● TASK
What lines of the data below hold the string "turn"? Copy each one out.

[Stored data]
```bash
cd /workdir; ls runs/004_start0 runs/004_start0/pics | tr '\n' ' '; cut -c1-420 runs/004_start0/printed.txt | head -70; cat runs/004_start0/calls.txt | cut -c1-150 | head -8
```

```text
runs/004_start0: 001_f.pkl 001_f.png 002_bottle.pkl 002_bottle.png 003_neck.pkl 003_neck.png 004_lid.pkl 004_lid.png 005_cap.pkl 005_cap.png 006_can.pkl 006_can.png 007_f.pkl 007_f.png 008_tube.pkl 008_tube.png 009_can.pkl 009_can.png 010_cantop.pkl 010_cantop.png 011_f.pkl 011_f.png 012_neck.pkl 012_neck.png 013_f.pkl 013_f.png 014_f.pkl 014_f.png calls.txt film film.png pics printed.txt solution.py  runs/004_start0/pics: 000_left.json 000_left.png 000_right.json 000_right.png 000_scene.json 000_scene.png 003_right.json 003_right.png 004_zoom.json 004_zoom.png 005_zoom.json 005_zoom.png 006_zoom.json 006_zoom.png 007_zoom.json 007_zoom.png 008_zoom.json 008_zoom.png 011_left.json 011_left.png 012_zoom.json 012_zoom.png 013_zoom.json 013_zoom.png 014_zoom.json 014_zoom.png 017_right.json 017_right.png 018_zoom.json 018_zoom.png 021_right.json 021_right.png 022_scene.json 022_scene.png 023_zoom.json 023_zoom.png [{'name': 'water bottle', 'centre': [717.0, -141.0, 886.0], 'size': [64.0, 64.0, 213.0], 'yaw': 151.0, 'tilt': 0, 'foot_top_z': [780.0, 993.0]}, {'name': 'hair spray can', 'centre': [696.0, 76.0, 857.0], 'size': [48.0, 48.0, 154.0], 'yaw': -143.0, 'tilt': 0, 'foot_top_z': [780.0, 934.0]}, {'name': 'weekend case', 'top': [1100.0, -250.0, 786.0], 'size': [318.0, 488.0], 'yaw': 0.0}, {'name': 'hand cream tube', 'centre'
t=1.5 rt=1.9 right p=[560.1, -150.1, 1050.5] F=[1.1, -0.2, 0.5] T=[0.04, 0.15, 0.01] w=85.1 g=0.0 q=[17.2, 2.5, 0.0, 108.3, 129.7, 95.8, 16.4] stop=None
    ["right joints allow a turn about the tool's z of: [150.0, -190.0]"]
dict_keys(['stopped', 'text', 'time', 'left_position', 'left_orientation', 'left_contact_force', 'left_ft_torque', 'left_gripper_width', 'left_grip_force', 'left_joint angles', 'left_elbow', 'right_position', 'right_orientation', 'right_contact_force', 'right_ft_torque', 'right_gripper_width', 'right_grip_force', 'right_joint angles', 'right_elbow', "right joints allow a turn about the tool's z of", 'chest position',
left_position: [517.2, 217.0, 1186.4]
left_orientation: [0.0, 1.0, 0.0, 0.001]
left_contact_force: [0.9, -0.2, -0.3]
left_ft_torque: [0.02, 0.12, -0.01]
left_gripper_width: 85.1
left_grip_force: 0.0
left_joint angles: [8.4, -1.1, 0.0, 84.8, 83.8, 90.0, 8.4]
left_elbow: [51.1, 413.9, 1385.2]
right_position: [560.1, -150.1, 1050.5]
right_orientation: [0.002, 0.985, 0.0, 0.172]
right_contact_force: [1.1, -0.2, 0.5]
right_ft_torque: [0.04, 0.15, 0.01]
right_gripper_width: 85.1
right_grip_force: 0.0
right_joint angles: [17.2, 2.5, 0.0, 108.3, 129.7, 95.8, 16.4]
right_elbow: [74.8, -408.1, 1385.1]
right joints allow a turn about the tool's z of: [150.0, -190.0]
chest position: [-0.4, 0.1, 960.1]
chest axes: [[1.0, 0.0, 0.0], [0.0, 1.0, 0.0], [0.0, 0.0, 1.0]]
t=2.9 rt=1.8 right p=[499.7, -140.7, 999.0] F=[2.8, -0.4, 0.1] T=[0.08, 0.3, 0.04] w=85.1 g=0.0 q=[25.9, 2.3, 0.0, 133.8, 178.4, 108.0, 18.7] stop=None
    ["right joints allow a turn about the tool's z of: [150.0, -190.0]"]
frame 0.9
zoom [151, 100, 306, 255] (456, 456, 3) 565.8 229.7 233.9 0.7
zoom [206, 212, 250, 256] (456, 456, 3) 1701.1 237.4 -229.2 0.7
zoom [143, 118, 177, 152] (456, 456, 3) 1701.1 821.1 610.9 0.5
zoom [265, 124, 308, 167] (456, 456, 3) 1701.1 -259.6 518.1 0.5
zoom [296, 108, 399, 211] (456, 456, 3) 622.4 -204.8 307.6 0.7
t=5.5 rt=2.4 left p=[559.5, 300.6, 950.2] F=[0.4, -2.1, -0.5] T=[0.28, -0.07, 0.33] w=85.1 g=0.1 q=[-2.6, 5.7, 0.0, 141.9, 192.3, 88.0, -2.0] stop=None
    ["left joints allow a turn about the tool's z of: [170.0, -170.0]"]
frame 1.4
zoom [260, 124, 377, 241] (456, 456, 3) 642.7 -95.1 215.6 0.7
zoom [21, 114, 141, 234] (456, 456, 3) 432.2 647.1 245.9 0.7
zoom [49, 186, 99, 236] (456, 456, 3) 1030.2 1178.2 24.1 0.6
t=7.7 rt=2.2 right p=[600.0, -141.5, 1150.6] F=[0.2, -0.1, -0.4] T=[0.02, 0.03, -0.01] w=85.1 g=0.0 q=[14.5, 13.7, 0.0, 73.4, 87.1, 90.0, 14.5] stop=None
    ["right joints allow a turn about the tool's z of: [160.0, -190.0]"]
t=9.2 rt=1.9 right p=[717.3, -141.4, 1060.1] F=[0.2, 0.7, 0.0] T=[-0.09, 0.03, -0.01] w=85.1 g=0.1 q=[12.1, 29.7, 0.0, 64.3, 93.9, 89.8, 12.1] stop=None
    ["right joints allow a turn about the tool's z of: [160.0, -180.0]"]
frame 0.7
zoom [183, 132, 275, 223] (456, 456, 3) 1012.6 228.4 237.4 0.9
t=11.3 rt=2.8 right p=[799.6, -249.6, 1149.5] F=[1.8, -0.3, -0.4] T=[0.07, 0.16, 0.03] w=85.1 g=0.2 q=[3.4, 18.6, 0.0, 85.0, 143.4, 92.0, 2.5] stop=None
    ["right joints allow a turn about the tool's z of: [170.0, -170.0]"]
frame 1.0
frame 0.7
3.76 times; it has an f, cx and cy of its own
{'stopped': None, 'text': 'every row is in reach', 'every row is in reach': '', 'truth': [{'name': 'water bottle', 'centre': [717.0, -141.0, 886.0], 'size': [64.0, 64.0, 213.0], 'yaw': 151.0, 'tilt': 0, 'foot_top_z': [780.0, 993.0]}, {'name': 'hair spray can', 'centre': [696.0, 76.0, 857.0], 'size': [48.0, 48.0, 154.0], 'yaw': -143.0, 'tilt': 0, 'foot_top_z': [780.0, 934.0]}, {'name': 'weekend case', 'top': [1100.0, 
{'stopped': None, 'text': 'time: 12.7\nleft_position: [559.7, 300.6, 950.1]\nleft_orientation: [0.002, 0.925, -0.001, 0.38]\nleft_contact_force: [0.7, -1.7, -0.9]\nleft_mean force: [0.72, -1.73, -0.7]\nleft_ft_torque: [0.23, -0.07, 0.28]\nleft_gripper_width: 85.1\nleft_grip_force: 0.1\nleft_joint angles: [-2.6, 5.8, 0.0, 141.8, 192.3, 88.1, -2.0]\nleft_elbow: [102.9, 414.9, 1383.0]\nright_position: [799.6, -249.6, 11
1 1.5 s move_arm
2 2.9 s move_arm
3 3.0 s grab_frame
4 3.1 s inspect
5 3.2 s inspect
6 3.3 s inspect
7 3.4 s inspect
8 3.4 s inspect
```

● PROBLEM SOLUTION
    ["right joints allow a turn about the tool's z of: [150.0, -190.0]"]
dict_keys(['stopped', 'text', 'time', 'left_position', 'left_orientation', 'left_contact_force', 'left_ft_torque', 'left_gripper_width', 'left_grip_force', 'left_joint angles', 'left_elbow', 'right_position', 'right_orientation', 'right_contact_force', 'right_ft_torque', 'right_gripper_width', 'right_grip_force', 'right_joint angles', 'right_elbow', "right joints allow a turn about the tool's z of", 'chest position',
right joints allow a turn about the tool's z of: [150.0, -190.0]
    ["right joints allow a turn about the tool's z of: [150.0, -190.0]"]
    ["left joints allow a turn about the tool's z of: [170.0, -170.0]"]
    ["right joints allow a turn about the tool's z of: [160.0, -190.0]"]
    ["right joints allow a turn about the tool's z of: [160.0, -180.0]"]
    ["right joints allow a turn about the tool's z of: [170.0, -170.0]"]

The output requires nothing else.